Le origini dell’istituto e la sua introduzione nell’ordinamento italiano
La valutazione di impatto ambientale (v.i.a.) è un istituto di origine statunitense che ha trovato attuazione in tale ordinamento a seguito dell’approvazione da parte del Congresso, il 31 dicembre 1969, del National Environmental Policy Act; successivamente, precisamente nel 1985, l’istituto è stato introdotto anche nell’ordinamento comunitario con la direttiva del Consiglio n. 85/337/CEE.
Tale direttiva imponeva agli stati membri l’introduzione nell’ordinamento nazionale della procedura di valutazione di impatto ambientale su determinate opere, le quali possono comportare un impatto ambientale “importante”, contemplate in due elenchi allegati.
Il primo indica alcune classi di progetti di maggiore rilievo, sui quali l’effettuazione della procedura ordinaria è obbligatoria; il secondo elenco contiene un’ampia indicazione di tipologie progettuali per le quali è rimessa alla discrezionalità dello Stato membro la scelta sull’assoggettamento alla procedura di VIA.
In tal caso lo Stato è tenuto ad indicare in modo puntuale tipologie, criteri di selezione, soglie limite per l’applicazione della procedura secondo modalità predeterminate nell’allegato.
Per quanto riguarda l’ordinamento italiano, la v.i.a. è ivi stata introdotta in maniera graduale, con successive attuazioni parziali della direttiva comunitaria di cui sopra.
A tal proposito si deve menzionare anzitutto l’art.6 della legge istitutiva del Ministero dell’Ambiente[4]: essa dettava una disciplina transitoria della v.i.a. per le sole opere menzionate nell’allegato I della direttiva, impegnando il Governo a presentare al Parlamento entro sei mesi un disegno di legge relativo al completo recepimento delle disciplina comunitaria in materia di v.i.a.

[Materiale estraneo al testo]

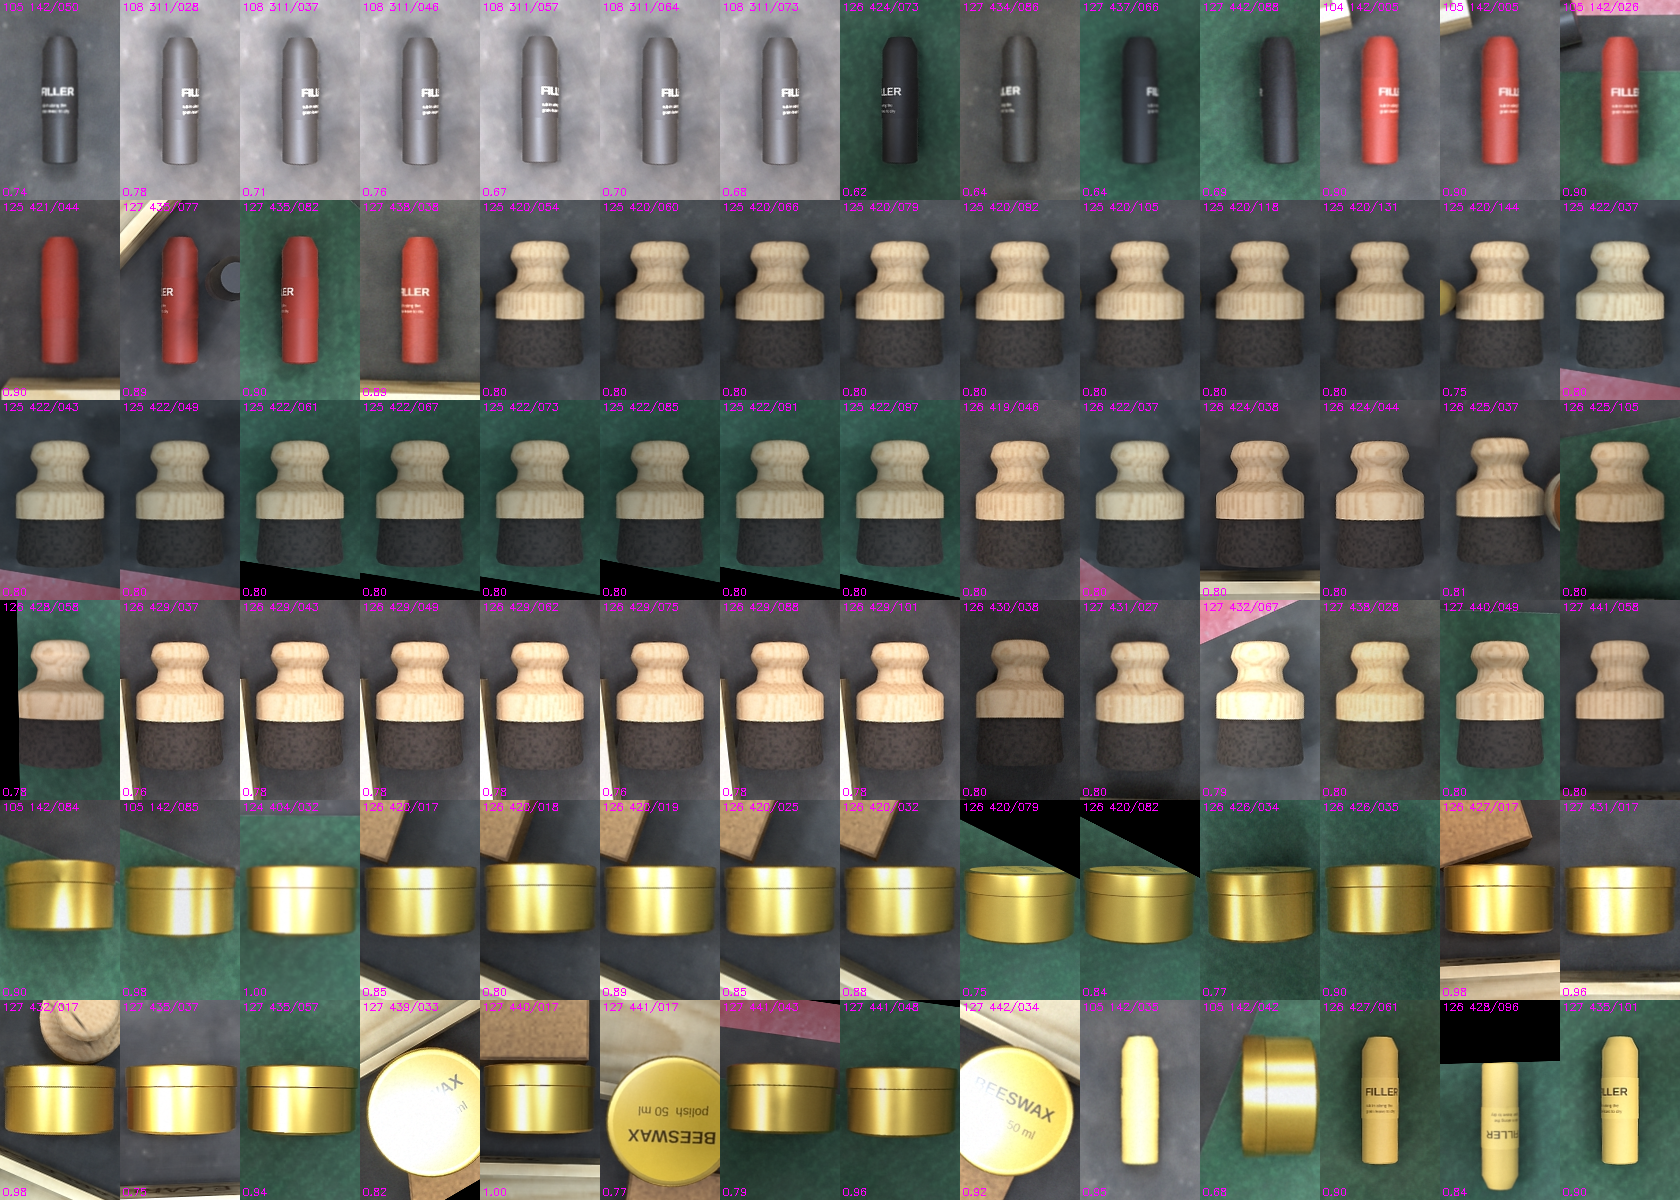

Nessuna normativa organica della valutazione di impatto ambientale fu, tuttavia, emanata nel termine previsto dalla legge suddetta ed il regime transitorio si è, dunque, protratto ben oltre il periodo di tempo originariamente stabilito.
Nel frattempo venivano emanate elaborate ulteriori disposizioni normative volte a disciplinare singoli aspetti dell’istituto in esame, tra le quali,in particolare, gli artt. 14-14 quater della l. n. 241/90 e succ. mod., che disciplinano la procedura di v.i.a. in relazione all’istituto della conferenza di servizi.
Altro atto normativo rilevante in questo contesto è stato il d.p.r. 12 aprile 1996 e succ.mod., “atto d’indirizzo e coordinamento” della potestà legislativa delle Regioni in tema di v.i.a., sulla base del quale è stata elaborata una copiosa legislazione regionale.
A tale frammentario corpus normativo si aggiunsero, poi, gli artt.34, 35 e 71 del d. lgs.112/98, concernenti il riparto delle competenze tra Stato e Regioni in materia di v.i.a. oltre a numerose previsioni contenute nella c.d. “legislazione di settore”.
Ad una disciplina organica dell’ istituto in esame si arriva con il d.lgs.152/06 (c.d. Codice dell’ambiente).
In particolare, alla v.i.a. è dedicato l’intero Titolo III della Parte II di tale decreto. Si deve sottolineare che la Corte di Giustizia dell’Unione Europea ha censurato, all’indomani dell’emanazione del suddetto decreto, l’incompletezza della disciplina di recepimento elaborata dal nostro ordinamento ed, infatti, non è un caso che siano stati emanati, nel 2008 e nel 2010, due successivi decreti correttivi al suddetto d.lgs.152/06.